I 72000 metri quadrati della Placa de la Revolucion, all’Avana. E’ qui che si è svolta la prima manifestazione popolare dopo la vittoria della Rivoluzione. Sempre qui si è tenuta la campagna per l’alfabetizzazione voluta da Fidel e da Ernesto Che Guevara.

Ed è sempre nella Placa de la Revolucion che si sono tenuti i discorsi più importanti del Lider Maximo dinanzi a centinaia di migliaia di persone (compreso quello che a tutt’oggi detiene il record mondiale di durata di un comizio: 7 ore).

I muri sbrecciati dalle pallottole della caserma Moncada (oggi trasformata in scuola e museo). Un gruppo di ribelli guidati da Fidel Castro la attaccò il 26 luglio del 1953: nonostante il fallimento dell’operazione è l’evento che segnò l’inizio della rivoluzione cubana. Non a caso quella data fu adottata da Castro come nome del movimento che prese il potere nel 1959, il Movimiento 26 Julio. La Moncada è a Santiago, nell’Oriente cubano. E’ in questa parte dell’isola che risiedono le testimonianze più significative della vita di Fidel, a partire dalla sua casa natale a Biran, nella provincia di Holguin (dal 2009 l’edificio è stato dichiarato “Monumento Nazionale”).

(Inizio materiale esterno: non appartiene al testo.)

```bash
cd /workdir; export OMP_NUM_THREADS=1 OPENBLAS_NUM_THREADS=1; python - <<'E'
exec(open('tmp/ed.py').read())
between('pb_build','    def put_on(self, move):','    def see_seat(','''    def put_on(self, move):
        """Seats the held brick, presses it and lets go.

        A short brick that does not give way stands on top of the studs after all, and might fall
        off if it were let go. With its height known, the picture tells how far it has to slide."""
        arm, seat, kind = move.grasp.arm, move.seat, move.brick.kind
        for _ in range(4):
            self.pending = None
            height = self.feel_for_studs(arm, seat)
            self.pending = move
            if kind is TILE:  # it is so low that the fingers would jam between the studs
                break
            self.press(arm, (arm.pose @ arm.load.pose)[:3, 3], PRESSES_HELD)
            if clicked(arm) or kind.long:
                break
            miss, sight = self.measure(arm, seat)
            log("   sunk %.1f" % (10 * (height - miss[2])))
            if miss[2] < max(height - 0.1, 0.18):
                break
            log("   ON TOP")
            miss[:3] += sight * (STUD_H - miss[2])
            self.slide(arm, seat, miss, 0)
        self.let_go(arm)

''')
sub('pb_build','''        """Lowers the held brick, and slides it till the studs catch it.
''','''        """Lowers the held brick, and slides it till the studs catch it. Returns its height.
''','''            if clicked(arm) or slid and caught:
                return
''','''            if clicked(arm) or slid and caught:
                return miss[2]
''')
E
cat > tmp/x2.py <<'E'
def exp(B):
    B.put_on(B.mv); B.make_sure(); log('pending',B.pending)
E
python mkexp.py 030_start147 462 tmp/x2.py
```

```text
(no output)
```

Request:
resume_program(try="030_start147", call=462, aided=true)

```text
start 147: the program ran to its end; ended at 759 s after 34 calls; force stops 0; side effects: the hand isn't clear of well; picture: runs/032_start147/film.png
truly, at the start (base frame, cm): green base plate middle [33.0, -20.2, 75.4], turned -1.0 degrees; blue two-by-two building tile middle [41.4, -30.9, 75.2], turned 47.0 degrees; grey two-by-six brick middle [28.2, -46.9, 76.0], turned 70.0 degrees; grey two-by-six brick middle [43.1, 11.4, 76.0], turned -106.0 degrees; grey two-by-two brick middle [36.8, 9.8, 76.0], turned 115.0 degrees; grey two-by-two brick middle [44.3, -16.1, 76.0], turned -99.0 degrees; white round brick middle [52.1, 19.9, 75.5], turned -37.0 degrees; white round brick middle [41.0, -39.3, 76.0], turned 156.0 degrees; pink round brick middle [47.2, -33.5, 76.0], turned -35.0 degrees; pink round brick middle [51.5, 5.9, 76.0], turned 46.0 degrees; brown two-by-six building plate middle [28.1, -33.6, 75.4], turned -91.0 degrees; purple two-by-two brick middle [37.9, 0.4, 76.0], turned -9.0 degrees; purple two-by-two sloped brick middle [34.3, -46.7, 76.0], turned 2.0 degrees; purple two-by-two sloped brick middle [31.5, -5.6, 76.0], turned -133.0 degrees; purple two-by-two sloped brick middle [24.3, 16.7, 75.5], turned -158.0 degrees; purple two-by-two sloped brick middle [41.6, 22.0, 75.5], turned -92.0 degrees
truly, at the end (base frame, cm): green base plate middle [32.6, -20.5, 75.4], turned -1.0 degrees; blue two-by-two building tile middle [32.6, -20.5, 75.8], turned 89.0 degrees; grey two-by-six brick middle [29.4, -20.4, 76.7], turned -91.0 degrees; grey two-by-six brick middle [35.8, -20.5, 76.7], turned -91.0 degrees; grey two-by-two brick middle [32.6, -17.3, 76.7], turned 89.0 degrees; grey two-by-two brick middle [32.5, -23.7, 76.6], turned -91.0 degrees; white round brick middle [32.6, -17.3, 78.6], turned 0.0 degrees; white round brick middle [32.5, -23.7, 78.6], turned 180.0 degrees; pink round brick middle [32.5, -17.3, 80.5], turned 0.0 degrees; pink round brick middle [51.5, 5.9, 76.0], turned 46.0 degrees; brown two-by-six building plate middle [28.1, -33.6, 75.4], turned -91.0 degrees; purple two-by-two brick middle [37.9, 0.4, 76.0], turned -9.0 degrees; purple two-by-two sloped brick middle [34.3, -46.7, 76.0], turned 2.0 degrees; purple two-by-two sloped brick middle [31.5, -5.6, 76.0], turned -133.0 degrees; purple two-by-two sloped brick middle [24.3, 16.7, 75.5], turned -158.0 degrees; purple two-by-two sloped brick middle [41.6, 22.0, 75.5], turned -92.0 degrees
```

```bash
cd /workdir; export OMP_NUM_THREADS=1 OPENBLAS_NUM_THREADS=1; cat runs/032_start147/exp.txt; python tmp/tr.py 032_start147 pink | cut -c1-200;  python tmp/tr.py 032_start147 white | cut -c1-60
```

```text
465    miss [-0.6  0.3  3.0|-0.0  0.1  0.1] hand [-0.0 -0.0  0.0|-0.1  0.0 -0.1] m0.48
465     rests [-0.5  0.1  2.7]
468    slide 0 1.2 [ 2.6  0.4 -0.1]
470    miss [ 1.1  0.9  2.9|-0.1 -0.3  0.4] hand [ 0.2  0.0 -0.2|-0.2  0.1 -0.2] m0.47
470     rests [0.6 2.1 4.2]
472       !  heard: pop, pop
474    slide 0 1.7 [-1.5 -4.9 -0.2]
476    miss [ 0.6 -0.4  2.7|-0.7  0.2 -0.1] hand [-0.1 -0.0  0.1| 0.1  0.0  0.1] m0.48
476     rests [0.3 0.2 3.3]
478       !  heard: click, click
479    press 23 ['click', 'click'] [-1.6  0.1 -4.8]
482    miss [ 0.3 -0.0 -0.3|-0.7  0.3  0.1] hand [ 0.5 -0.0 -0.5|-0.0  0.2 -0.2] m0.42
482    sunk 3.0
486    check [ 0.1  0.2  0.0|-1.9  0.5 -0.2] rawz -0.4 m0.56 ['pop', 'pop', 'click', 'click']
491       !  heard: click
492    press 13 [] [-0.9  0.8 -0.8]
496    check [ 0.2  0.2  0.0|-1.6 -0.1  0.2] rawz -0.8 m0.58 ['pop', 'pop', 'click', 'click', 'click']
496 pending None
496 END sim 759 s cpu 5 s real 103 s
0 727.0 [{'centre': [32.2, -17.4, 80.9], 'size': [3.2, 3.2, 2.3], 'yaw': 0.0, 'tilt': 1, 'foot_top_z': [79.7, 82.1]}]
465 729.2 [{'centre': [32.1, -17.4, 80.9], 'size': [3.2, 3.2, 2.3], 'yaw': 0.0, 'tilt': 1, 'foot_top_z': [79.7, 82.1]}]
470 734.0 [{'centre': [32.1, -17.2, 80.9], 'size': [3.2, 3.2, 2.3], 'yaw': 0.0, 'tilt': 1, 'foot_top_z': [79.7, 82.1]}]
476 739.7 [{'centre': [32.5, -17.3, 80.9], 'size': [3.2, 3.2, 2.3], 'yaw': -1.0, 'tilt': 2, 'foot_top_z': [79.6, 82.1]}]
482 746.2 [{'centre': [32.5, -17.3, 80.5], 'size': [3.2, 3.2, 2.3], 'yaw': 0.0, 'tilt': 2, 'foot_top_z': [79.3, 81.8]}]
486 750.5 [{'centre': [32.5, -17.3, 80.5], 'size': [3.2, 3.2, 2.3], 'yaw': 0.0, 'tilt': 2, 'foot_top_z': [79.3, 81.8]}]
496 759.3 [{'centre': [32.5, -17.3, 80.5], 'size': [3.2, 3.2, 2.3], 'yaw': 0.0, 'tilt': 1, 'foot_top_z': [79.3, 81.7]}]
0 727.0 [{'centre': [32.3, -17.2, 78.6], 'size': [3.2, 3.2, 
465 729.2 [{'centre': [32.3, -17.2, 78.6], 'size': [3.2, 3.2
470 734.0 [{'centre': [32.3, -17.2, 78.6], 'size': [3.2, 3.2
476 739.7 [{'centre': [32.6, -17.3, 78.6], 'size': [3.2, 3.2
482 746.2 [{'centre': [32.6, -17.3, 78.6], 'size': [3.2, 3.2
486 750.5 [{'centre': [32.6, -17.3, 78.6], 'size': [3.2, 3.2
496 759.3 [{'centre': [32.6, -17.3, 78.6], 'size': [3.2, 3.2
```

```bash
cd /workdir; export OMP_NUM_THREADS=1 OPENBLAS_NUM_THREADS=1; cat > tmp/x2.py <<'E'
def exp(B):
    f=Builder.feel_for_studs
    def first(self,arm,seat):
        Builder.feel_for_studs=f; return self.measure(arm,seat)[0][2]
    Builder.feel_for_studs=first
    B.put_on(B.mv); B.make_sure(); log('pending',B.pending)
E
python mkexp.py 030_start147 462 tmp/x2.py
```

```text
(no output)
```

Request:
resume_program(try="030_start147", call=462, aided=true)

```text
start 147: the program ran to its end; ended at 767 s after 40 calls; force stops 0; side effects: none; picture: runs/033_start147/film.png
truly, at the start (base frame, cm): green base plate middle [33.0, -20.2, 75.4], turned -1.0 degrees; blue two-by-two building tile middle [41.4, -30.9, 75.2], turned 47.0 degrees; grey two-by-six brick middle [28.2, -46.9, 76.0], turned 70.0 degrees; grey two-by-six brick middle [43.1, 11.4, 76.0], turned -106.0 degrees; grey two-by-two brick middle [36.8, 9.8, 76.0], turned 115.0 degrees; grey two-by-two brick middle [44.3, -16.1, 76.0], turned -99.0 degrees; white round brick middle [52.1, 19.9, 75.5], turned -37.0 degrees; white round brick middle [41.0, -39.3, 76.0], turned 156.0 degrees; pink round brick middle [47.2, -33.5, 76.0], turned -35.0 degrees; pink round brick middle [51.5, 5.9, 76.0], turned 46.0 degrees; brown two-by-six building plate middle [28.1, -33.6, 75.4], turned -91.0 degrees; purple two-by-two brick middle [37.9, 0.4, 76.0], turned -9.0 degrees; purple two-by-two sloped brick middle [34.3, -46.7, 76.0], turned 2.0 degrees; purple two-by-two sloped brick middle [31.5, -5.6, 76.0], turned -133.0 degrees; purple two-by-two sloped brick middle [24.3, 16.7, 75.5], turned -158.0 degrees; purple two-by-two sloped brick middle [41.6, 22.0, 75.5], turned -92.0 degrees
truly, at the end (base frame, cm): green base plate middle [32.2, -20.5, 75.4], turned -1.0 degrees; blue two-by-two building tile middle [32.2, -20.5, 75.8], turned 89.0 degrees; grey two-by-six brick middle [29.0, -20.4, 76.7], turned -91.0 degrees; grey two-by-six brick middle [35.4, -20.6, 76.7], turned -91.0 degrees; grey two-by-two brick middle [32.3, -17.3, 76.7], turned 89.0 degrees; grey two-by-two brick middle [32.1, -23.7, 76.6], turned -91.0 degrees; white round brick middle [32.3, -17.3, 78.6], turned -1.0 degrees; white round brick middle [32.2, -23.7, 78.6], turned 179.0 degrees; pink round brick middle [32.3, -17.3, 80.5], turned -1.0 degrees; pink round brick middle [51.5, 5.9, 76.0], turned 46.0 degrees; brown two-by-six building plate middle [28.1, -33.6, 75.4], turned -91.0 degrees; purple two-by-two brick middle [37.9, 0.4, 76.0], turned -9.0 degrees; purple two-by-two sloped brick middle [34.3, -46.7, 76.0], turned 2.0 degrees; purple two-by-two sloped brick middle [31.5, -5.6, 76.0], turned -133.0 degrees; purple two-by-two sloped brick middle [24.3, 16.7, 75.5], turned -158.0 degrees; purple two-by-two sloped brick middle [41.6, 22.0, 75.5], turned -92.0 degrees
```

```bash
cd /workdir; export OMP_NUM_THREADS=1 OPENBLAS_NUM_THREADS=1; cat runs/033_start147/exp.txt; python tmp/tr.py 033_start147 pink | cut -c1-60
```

Ma l’epicentro della geografia castrista è sulle pietre a saliscendi del Sentiero de la Plata, sulla Sierra Maestra. E’ il cuore di Cuba: monti di un verde brillante e rigoglioso, le cui vette regalano scorci del mar dei Caraibi. Al belvedere di Alto de Naranjo, nel Parque Nacional Turquino, sopra il villaggio montano di Villa Santo Domingo, i cartelli indicano due sentieri. Il primo porta al Pico Turquino, che con i suoi 1974 metri è la montagna più alta dell’isola. Il secondo conduce alla Comandancia de Fidel.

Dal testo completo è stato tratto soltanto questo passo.